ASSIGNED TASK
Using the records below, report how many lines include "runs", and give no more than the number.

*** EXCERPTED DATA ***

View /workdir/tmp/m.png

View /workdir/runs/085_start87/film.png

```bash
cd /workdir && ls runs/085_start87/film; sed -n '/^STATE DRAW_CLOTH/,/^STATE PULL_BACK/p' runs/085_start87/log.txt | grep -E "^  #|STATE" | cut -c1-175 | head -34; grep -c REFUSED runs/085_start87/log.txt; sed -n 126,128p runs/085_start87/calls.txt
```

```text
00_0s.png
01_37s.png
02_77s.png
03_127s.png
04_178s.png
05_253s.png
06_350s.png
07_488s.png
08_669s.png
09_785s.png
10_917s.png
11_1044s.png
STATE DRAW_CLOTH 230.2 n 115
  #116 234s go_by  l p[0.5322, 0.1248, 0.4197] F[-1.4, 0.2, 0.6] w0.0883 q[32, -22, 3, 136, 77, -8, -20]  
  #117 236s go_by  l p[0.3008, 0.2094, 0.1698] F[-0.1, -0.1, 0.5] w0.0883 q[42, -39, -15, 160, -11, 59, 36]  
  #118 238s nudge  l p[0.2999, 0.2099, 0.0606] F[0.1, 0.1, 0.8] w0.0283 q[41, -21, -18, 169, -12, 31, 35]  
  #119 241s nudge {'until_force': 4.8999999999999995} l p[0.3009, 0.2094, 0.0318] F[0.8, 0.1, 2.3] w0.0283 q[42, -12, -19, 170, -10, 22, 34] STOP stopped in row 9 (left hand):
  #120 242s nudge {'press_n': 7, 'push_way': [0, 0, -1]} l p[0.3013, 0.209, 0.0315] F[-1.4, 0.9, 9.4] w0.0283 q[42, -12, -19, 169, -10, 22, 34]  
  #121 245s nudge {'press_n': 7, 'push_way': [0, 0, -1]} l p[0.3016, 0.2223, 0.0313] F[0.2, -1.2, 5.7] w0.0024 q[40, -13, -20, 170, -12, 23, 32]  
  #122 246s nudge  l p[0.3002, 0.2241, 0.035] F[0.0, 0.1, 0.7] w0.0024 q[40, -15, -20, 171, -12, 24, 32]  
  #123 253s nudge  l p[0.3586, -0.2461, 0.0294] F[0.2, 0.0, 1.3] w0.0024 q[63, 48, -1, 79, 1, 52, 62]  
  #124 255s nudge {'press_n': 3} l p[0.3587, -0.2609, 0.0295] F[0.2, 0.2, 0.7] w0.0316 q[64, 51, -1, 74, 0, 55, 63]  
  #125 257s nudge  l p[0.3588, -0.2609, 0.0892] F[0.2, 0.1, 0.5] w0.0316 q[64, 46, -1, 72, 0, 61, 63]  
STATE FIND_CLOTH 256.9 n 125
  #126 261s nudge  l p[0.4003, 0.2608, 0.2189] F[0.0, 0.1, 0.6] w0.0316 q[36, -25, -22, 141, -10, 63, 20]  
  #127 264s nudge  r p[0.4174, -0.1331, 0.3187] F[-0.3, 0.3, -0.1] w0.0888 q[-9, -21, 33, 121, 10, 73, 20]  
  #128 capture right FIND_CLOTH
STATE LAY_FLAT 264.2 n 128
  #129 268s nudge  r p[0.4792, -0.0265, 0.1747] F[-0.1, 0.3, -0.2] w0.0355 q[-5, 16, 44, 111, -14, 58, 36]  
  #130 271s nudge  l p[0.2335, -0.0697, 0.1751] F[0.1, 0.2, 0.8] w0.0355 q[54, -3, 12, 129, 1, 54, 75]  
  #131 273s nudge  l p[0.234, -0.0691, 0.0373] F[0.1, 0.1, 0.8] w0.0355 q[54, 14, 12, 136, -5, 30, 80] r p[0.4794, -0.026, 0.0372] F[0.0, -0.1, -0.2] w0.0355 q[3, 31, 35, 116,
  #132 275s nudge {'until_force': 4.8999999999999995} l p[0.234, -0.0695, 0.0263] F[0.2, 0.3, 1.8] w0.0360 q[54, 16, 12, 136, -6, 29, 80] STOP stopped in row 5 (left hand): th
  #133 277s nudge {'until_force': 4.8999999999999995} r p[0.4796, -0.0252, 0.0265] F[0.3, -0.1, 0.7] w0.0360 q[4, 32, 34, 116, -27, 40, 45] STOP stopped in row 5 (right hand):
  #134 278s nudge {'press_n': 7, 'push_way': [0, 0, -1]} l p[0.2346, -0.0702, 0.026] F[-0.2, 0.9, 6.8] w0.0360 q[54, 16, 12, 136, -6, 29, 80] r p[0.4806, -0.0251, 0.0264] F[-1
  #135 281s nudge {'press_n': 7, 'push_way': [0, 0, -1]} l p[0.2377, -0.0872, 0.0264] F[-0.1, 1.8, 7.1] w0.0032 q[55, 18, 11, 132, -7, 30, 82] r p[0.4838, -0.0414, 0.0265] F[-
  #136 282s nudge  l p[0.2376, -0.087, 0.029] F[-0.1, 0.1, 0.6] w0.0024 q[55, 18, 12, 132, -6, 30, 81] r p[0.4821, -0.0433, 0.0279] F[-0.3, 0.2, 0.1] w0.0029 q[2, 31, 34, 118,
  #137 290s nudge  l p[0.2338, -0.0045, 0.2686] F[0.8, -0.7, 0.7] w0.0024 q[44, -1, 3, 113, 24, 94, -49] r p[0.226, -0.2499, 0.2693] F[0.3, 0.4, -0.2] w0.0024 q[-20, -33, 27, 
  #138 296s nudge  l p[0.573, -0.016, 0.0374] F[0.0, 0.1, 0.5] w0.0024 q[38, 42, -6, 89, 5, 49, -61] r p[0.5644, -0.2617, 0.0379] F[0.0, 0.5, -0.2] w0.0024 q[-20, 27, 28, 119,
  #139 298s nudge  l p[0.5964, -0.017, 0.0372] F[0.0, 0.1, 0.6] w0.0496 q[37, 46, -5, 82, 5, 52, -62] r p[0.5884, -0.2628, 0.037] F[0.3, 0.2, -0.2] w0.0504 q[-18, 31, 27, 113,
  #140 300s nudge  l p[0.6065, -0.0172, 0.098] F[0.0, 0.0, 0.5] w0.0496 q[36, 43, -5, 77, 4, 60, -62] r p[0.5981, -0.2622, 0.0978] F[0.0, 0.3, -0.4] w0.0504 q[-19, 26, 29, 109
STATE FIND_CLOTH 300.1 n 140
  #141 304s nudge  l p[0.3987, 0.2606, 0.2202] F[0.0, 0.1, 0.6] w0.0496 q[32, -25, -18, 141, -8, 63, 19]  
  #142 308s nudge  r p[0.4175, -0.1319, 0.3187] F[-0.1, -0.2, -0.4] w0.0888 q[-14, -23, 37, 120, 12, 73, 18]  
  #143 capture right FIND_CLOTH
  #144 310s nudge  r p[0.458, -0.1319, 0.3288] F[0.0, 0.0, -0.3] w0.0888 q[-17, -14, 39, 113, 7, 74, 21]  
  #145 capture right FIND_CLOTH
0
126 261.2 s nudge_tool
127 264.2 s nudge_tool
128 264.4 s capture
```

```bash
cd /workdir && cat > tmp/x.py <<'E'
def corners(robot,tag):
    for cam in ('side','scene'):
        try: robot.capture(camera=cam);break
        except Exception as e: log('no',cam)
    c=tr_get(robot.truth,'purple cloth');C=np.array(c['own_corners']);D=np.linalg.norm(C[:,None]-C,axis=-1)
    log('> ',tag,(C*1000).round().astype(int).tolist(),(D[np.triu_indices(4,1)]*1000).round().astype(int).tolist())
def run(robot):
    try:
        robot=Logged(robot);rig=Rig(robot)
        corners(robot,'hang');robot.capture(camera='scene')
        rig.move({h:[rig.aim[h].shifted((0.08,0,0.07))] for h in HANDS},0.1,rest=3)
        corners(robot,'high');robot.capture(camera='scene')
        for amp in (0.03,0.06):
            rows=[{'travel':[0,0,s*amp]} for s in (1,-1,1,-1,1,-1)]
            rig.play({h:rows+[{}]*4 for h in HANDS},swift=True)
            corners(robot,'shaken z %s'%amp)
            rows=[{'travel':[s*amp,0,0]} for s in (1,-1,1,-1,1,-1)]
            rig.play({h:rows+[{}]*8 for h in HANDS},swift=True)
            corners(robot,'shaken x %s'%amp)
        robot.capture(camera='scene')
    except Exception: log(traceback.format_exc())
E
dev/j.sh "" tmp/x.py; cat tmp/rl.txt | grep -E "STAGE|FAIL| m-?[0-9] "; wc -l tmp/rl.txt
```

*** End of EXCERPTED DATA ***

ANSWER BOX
2